One reunion dinner that he starkly remembers was the year after his mother died from cancer some years ago.
“She used to take charge of the festivities by cooking her specialities such as ngoh hiang and baking cashew and almond cookies,” he says.
“It felt so different without her. I particularly missed her that night.”
These days, the bachelor continues the tradition of decorating the family’s five-room flat in Bukit Panjang. He is also busy during the Chinese New Year season as he is hired for God of Fortune appearances and Chinese opera performances in companies and schools.
Nick also makes a point of collaborating with his neighbours to decorate the shared corridors outside their homes.
He says: “It always puts me in a festive mood.”
Long before it became trendy for restaurants to use laksa gravy as a steamboat stock, theatre director- actress Selena Tan has been tucking into laksa steamboat during Chinese New Year.
For 30 years, laksa steamboat has been a staple in the family’s reunion dinner and open house. In non-pandemic years Selena can see 80 to 100 relatives and friends dropping by throughout the day.
The star of the laksa steamboat is the tongue-tingling stock that is concocted with a blend of laksa rempah (spice mix) and prawn broth.
More than 20 kinds of ingredients are cooked in the soup, including yong tau foo, steamed chicken wings and tau pok (fried beancurd).
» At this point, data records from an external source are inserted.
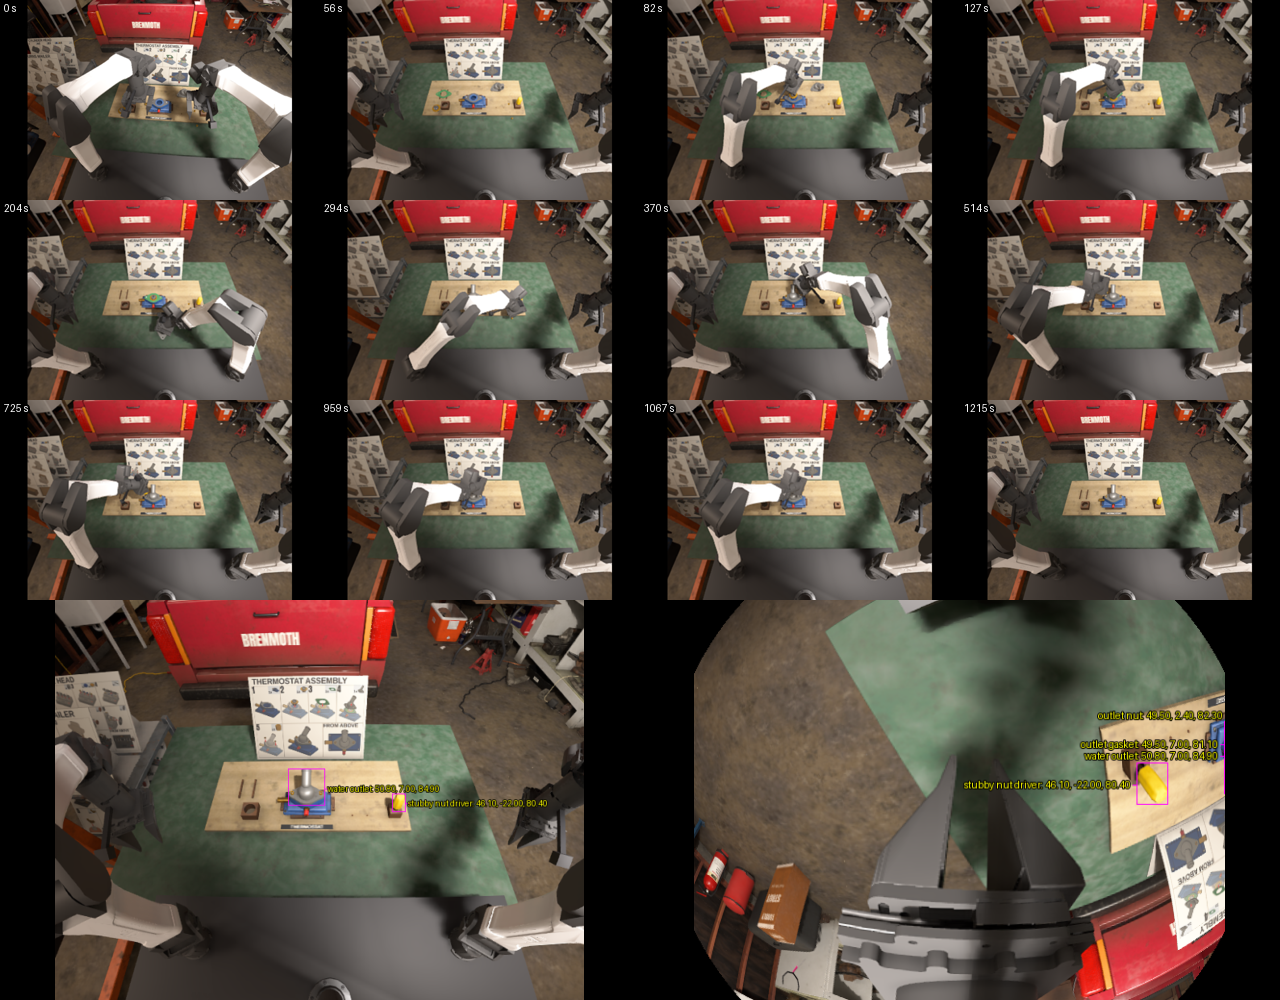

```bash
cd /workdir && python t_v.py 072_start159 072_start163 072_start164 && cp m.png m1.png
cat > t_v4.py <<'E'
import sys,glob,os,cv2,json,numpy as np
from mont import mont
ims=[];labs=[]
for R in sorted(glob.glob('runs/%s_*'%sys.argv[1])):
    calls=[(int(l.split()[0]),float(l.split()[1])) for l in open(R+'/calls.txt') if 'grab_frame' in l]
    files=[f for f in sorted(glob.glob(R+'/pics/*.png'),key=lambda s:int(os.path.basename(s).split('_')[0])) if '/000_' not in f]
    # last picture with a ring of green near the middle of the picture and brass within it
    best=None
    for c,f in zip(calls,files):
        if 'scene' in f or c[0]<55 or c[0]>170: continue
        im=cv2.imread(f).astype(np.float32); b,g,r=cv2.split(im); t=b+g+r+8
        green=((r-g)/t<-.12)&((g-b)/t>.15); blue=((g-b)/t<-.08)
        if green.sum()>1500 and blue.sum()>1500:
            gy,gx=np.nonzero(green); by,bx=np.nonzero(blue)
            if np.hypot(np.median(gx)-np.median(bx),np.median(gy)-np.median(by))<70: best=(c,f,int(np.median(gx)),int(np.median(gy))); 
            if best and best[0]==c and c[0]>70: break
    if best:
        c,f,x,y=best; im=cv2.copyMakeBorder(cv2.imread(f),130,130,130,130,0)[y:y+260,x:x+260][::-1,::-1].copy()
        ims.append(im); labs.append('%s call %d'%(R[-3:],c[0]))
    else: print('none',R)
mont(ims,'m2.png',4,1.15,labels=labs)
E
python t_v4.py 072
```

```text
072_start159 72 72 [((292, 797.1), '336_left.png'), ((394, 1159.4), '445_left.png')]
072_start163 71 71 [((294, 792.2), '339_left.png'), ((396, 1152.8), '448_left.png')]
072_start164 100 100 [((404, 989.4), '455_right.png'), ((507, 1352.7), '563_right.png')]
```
You may recall Selena played a wealthy and fiery auntie in the movie Crazy Rich Asians, so it’s fitting that her steamboat recipe is not complete without thick white bee hoon, cockles and a dollop of homemade fiery sambal “There was an astronomical amount of food at Chinese New Year, when I was growing up.”
Selena, who is the founder and artistic director of theatre company Dream Academy, says: “We like eating all sorts of ingredients that can soak up the thick and lemak (rich in Malay) laksa gravy. My siblings and I ate a lot of such rempah-based dishes as my mum grew up in a Malay-Peranakan kampung.”
While she will not reveal her mum’s original recipe for the homemade laksa rempah, Selena says it is a blend of seven ingredients, including blue ginger, lemongrass and candlenut.
As a healthier alternative, she uses evaporated milk instead of coconut milk and she says the laksa “tastes just as nice”.
She also squeezes lime juice into the laksa to inject some tanginess into the stock.
Tan is married to John Pok, 50, who helps run Dream Academy. They have a four-year-old son.
As part of their Chinese New Year tradition, her family gather for a reunion dinner comprising seven to eight main courses that “are enough to feed an army”.
The dishes include pen cai (treasure pot filled with seafood), ngoh hiang (five-spice prawn roll), roast duck, chicken rice and fish maw soup – all whipped up by her mother and Roy.
As well as producing theatre shows, Selena also appears in the upcoming movie Shotgun Wedding, which stars Jennifer Lopez and Owen Wilson. It’s scheduled for release in 2022.